En juin, dans plusieurs villes du monde, on célèbre le « jour des fiertés ». Parti d’une protestation, ce mouvement a pour but de défendre et de soutenir les droits à la liberté et à l’égalité des personnes qui ont des orientations sexuelles différentes du modèle hétérosexuel dominant. Cette revendication prend ses racines dans la lutte contre les violences et la discrimination dont ont été, et sont encore victimes, les personnes désignées aujourd’hui sous le sigle un peu « barbare » de LGBTQIA+ ou de LGBTQQI2SAA. Si vous êtes capable de faire correspondre chacune de ces lettres à un mot complet, je vous tire mon chapeau.
À titre personnel, j’ai toujours eu du mal avec les sigles qui visent à désigner les êtres humains, parce que même s’ils ont vocation à décrire plus précisément des « profils » pour qu’ils puissent affirmer leur identité ou pour qu’ils puissent parfois être entendus et défendus ; ces successions de petites lettres peuvent aussi avoir pour conséquence d’étiqueter, de pointer du doigt, de stigmatiser, de marginaliser, voire de discriminer les personnes concernées. Ainsi en est-il dans d’autres domaines que la sexualité. Pauvres SDF, PMR, DE et autres SMICARS ! qui font oublier que l’on parle, avant tout, d’hommes et de femmes « sans domicile fixe », de « sans abris », de « personnes à mobilité réduite », de « demandeurs d’emploi » ou de personnes touchant un « salaire minimum » largement insuffisant pour faire face aux besoins de première nécessité et aux crises économiques, sociales et sanitaires successives. Dans le registre des religions et des origines ethniques ou nationales, chacun y va aussi de son étiquette ou de son label. Blacks, Blancs, Beurs, Asiats, Latinos et autres appellations d’origine se bousculent au portillon. Ainsi va la vie.
Pour les uns, porter son genre ou son orientation sexuelle en étendard est tout aussi légitime que d’être fiers de ses origines ou de ses croyances, surtout quand il a fallu - et quand il faut encore - se cacher pour être libre d’être qui l’on est et d’aimer qui l’on veut.

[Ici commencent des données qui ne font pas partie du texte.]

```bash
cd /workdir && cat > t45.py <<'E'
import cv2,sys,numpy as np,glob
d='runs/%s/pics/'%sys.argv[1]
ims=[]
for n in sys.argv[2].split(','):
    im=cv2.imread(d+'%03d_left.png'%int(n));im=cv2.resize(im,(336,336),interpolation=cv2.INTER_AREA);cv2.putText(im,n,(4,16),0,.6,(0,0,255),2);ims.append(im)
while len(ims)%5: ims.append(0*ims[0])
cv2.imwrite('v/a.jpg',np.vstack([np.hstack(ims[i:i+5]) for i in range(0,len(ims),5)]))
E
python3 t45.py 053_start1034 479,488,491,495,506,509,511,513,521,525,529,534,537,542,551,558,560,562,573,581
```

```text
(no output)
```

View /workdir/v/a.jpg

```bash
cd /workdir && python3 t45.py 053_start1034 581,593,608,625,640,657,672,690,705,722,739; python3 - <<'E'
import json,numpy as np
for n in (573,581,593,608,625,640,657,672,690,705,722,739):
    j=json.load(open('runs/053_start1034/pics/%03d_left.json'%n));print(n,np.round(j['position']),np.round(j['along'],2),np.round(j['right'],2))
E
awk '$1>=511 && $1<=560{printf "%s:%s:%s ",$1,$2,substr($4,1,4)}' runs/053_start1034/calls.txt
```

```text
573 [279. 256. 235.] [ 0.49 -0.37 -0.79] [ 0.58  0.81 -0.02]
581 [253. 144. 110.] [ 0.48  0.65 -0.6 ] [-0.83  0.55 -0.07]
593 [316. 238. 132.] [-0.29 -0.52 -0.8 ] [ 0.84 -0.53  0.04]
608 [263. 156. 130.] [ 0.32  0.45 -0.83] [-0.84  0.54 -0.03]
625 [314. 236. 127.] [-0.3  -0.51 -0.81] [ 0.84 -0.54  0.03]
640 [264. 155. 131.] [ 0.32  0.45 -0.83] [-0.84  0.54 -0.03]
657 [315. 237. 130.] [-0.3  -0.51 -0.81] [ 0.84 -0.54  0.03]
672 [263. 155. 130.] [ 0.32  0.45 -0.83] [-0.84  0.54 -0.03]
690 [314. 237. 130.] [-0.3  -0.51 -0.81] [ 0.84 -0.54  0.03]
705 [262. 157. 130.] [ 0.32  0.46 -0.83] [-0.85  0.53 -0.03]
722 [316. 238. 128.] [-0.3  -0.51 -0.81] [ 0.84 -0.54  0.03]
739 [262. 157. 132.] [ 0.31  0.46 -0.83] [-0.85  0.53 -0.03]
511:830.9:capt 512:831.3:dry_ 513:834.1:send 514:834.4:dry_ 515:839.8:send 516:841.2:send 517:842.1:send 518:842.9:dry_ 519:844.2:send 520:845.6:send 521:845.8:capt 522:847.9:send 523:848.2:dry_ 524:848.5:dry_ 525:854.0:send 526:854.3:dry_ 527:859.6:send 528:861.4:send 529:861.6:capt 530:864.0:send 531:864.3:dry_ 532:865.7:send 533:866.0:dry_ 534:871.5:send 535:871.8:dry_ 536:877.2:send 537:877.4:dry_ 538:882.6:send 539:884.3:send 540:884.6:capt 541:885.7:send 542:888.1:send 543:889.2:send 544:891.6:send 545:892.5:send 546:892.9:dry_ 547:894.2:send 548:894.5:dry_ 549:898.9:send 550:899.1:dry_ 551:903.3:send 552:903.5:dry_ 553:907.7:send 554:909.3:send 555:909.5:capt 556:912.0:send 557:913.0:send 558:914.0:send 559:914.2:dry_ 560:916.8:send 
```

Pour les autres, porter son orientation sexuelle ou ses origines importe peu, car cela ne génère pas de regards fuyants ou agressifs, de phrases gênées ou assassines, de discrimination familiale, sociale ou à l’embauche, de brimades ou de coups violents. Et pour d’autres encore, s’afficher Gay Friendly relève de la dernière tendance à la mode, pas toujours sincère, pourvu qu’il s’agisse de faire grimper l’audimat ou d’acquérir de nouvelles parts de marché bien lucratives. Pour de nombreuses marques, le Pink Washing est bien lancé !
Que l’on soit hétérosexuels, lesbiennes, gays, bisexuels, transgenres, non-binaires, agenres, cisgenres, queers, en questionnement sur sa sexualité, intersexes, bispirituels, androgynes ou asexuels, cela ne devrait poser de problème à personne ; de la même manière que de pratiquer ou non une religion, d’avoir ou non des opinions politiques, d’avoir telle ou telle couleur de peau. Si chacun respectait les droits fondamentaux des êtres humains à vivre, travailler, penser, s’exprimer et aimer librement (dans le respect et le consentement bien sûr), personne ne devrait avoir à compenser la honte qui s’abat sur sa « différence » en affichant des étendards arc-en-ciel.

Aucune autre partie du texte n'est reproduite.